By contrast, the 1:50,000 map may hold technical or military value, but that does not necessarily grant it equal legal legitimacy to maps tied to treaties and international recognition.
This is precisely why the Thai scholar warned that, if Thailand continues to entirely dismiss the 1:200,000 map, it could once again fall into a “legal trap,” similar to what happened in the ICJ rulings of 1962 and 2013.
Conclusion
Prime Minister Hun Manet’s statement on June 2, 2026 was not merely an announcement about initiating compulsory conciliation. It was a firm declaration that Cambodia has chosen the path of international law over confrontation, and peace over escalation.
This declaration came at a time when Thailand appears to be distancing itself from internationally recognized legal frameworks and documents — from withdrawing from MoU 2001 to expressing opposition toward the 1:200,000 map tied to historical treaties and international legal recognition.

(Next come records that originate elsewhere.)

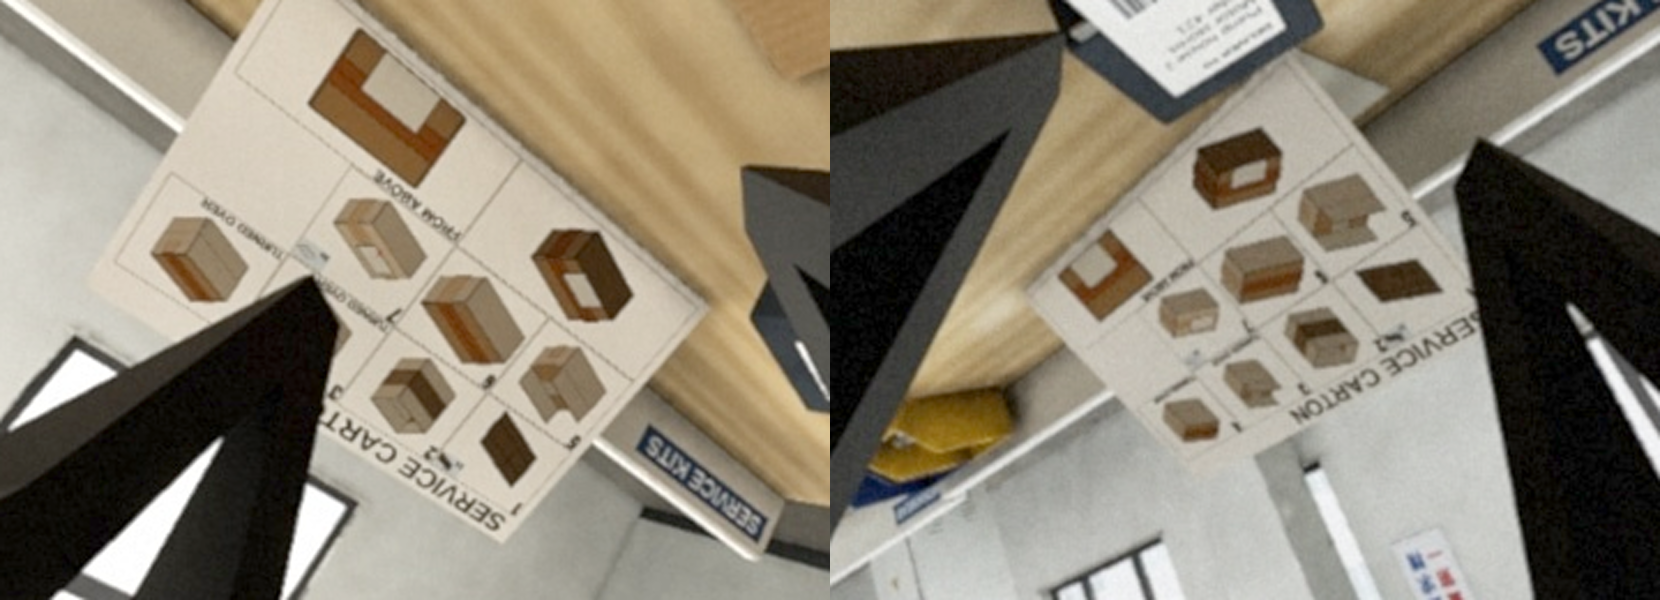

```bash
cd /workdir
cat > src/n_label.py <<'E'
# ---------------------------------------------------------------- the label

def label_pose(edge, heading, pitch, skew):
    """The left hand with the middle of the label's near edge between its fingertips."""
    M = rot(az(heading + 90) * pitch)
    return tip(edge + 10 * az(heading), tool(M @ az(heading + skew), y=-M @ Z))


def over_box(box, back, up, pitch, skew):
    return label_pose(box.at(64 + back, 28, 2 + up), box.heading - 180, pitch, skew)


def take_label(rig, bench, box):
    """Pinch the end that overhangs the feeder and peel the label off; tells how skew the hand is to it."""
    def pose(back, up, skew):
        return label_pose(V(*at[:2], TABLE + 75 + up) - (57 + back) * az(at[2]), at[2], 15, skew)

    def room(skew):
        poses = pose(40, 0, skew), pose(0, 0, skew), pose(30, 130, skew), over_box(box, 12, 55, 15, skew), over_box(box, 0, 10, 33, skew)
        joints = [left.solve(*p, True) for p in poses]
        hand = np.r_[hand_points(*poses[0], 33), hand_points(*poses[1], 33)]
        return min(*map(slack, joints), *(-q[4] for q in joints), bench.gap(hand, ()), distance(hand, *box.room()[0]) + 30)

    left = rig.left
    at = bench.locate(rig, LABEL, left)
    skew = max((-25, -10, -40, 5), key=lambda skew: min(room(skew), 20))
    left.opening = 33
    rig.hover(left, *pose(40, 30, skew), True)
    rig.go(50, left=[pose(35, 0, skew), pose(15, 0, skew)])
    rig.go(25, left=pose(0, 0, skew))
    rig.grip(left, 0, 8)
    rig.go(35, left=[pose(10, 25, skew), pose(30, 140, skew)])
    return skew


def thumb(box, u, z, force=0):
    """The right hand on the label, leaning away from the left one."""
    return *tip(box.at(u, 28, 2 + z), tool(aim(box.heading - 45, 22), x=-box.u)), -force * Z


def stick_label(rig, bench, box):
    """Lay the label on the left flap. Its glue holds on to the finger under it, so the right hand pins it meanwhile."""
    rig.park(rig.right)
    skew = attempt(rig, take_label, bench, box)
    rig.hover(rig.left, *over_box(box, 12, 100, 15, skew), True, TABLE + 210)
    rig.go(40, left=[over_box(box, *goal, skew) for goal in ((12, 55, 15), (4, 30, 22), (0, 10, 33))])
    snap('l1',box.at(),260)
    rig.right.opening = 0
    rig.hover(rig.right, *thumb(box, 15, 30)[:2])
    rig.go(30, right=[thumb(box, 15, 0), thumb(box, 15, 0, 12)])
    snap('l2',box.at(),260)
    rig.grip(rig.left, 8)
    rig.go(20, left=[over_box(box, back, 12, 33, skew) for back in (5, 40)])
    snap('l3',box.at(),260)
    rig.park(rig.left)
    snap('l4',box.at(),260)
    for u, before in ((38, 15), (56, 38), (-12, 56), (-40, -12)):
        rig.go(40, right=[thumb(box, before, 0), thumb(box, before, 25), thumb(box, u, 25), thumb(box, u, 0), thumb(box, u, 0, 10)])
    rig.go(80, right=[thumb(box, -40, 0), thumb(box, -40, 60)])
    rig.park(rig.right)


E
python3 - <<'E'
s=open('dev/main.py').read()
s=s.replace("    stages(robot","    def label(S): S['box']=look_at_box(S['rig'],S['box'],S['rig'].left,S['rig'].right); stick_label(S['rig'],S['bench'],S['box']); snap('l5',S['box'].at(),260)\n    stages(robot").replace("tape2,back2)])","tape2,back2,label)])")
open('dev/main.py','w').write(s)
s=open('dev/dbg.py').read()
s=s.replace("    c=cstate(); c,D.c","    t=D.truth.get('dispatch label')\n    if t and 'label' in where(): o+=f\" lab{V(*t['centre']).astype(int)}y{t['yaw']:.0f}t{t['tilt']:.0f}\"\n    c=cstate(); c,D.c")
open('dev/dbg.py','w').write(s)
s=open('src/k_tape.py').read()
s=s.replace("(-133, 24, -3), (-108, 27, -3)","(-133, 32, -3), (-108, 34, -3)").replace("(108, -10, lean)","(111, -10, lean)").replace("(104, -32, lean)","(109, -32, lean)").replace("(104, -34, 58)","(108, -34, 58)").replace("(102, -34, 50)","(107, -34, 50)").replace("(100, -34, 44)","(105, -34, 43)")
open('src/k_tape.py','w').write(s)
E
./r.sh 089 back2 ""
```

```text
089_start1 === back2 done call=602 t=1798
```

While some politicians continue to argue over the “scale” of maps, Thai experts themselves are warning that the real issue lies not in the size of the map, but in its legal validity and international legitimacy. This is precisely why the 1:200,000 map remains an issue that cannot simply be dismissed through unilateral interpretations.
Ultimately, Cambodia appears to be sending a clear message to the international community: defending national sovereignty does not necessarily require military force, unilateral interpretations, or displays of power. It can also be pursued through international law, historical treaties, peaceful mechanisms, and internationally recognized legal principles.
And perhaps this is precisely what makes Cambodia’s position today not only politically firm, but also deeply rooted in legitimacy — arguably the most powerful weapon on the international stage.